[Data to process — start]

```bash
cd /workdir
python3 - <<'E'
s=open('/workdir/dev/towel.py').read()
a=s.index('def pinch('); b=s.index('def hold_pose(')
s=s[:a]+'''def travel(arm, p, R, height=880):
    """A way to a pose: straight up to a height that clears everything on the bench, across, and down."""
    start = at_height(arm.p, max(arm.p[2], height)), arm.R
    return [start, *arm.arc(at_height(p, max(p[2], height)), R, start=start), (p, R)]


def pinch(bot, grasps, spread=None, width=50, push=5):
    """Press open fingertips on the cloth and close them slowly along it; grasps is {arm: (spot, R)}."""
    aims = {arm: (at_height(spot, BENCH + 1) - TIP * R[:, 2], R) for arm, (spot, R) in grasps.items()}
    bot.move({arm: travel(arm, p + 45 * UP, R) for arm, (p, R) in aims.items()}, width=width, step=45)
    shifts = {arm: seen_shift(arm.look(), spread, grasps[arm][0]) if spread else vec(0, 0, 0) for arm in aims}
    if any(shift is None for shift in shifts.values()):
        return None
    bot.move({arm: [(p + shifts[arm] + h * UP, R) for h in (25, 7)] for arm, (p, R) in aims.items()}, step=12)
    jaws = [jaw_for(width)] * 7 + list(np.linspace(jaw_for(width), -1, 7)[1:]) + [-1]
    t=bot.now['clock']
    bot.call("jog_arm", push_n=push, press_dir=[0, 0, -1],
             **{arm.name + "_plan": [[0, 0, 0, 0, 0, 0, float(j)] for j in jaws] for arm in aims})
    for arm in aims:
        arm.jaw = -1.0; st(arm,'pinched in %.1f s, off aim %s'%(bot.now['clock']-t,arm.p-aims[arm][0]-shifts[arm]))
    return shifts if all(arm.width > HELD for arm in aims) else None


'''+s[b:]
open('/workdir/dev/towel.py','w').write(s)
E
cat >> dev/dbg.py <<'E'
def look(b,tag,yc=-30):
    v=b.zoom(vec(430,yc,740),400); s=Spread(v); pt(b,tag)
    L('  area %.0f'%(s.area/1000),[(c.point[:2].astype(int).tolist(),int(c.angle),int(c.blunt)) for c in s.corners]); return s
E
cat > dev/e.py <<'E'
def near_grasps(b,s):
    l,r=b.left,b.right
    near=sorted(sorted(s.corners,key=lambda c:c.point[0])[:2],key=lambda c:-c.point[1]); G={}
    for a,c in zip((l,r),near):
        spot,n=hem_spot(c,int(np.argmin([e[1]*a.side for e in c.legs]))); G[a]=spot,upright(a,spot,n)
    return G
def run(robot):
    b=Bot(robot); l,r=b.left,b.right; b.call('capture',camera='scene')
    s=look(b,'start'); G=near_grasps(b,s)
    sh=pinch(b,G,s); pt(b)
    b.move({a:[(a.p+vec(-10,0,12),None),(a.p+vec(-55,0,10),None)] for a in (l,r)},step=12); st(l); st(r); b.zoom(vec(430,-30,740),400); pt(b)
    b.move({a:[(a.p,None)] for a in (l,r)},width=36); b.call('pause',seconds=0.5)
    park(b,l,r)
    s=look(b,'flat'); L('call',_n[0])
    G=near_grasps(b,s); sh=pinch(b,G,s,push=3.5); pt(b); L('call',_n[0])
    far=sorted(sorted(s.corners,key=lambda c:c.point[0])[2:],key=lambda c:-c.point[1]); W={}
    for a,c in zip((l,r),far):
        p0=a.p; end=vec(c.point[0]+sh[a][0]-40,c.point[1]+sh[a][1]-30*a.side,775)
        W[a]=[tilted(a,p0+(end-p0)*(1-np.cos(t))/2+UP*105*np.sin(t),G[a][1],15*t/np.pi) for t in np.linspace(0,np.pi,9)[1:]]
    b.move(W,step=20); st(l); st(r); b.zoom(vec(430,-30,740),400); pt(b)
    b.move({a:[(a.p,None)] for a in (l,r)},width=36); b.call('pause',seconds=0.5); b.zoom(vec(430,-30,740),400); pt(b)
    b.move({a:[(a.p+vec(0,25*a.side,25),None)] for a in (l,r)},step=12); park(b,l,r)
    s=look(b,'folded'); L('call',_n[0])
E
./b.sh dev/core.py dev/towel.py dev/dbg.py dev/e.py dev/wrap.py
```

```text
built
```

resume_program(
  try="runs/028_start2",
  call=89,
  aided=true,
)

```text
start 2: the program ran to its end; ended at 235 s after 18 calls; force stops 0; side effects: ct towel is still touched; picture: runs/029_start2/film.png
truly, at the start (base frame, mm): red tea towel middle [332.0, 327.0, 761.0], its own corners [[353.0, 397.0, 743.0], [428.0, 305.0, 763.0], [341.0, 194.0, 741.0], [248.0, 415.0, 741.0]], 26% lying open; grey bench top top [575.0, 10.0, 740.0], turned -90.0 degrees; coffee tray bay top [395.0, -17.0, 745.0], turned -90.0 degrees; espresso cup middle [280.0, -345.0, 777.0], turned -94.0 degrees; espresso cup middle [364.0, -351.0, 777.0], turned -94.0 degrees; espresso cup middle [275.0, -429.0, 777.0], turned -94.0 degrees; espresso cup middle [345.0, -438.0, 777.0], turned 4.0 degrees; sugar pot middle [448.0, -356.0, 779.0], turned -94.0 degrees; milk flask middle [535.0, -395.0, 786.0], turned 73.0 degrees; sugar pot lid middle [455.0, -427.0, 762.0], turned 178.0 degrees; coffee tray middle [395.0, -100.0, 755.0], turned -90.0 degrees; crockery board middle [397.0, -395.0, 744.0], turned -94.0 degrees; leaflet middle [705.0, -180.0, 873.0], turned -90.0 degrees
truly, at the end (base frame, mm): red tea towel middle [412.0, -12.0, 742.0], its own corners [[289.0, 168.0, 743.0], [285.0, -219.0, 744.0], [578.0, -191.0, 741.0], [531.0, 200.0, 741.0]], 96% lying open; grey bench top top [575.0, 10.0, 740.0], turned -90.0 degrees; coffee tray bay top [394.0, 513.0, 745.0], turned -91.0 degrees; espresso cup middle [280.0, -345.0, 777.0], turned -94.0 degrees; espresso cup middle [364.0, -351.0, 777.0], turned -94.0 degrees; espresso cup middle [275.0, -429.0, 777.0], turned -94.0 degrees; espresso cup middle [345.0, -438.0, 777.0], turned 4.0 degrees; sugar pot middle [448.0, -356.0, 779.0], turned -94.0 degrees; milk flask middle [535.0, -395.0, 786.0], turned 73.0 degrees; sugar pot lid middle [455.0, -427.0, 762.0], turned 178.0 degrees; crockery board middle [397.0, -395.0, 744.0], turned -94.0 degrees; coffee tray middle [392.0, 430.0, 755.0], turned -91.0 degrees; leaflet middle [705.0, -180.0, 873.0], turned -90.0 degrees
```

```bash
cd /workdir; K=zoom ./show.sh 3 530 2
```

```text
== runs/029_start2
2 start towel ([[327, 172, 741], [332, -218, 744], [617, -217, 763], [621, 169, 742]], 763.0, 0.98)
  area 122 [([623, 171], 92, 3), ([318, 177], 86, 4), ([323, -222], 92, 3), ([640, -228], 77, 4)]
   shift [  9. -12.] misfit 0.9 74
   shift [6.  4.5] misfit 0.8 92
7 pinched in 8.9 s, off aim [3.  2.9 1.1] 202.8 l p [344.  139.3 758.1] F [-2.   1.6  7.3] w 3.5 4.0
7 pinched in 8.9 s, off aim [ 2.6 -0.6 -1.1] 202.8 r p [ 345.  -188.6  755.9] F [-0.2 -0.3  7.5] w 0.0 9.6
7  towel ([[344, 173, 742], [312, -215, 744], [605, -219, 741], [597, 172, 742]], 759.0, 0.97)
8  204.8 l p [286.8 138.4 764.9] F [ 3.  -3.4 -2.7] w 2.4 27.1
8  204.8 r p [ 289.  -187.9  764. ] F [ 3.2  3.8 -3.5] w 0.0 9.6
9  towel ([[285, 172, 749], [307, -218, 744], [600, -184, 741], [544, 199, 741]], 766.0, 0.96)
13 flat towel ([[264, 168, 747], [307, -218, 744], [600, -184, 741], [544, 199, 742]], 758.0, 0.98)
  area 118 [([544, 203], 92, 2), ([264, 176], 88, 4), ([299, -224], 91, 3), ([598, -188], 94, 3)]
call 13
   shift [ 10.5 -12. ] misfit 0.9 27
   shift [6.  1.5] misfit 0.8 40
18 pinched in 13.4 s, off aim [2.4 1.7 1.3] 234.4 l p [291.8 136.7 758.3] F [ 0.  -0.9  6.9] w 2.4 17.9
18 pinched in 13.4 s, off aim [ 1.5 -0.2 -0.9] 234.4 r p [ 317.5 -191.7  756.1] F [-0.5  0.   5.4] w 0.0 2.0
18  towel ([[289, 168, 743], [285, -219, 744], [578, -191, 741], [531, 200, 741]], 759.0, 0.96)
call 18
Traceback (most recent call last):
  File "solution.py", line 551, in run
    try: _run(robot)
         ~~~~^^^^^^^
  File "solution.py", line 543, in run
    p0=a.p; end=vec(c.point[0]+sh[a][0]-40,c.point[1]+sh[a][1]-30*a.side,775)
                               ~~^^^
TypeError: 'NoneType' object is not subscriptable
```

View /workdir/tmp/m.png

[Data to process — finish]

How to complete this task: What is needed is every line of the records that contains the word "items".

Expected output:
    aims = {arm: (at_height(spot, BENCH + 1) - TIP * R[:, 2], R) for arm, (spot, R) in grasps.items()}
    bot.move({arm: travel(arm, p + 45 * UP, R) for arm, (p, R) in aims.items()}, width=width, step=45)
    bot.move({arm: [(p + shifts[arm] + h * UP, R) for h in (25, 7)] for arm, (p, R) in aims.items()}, step=12)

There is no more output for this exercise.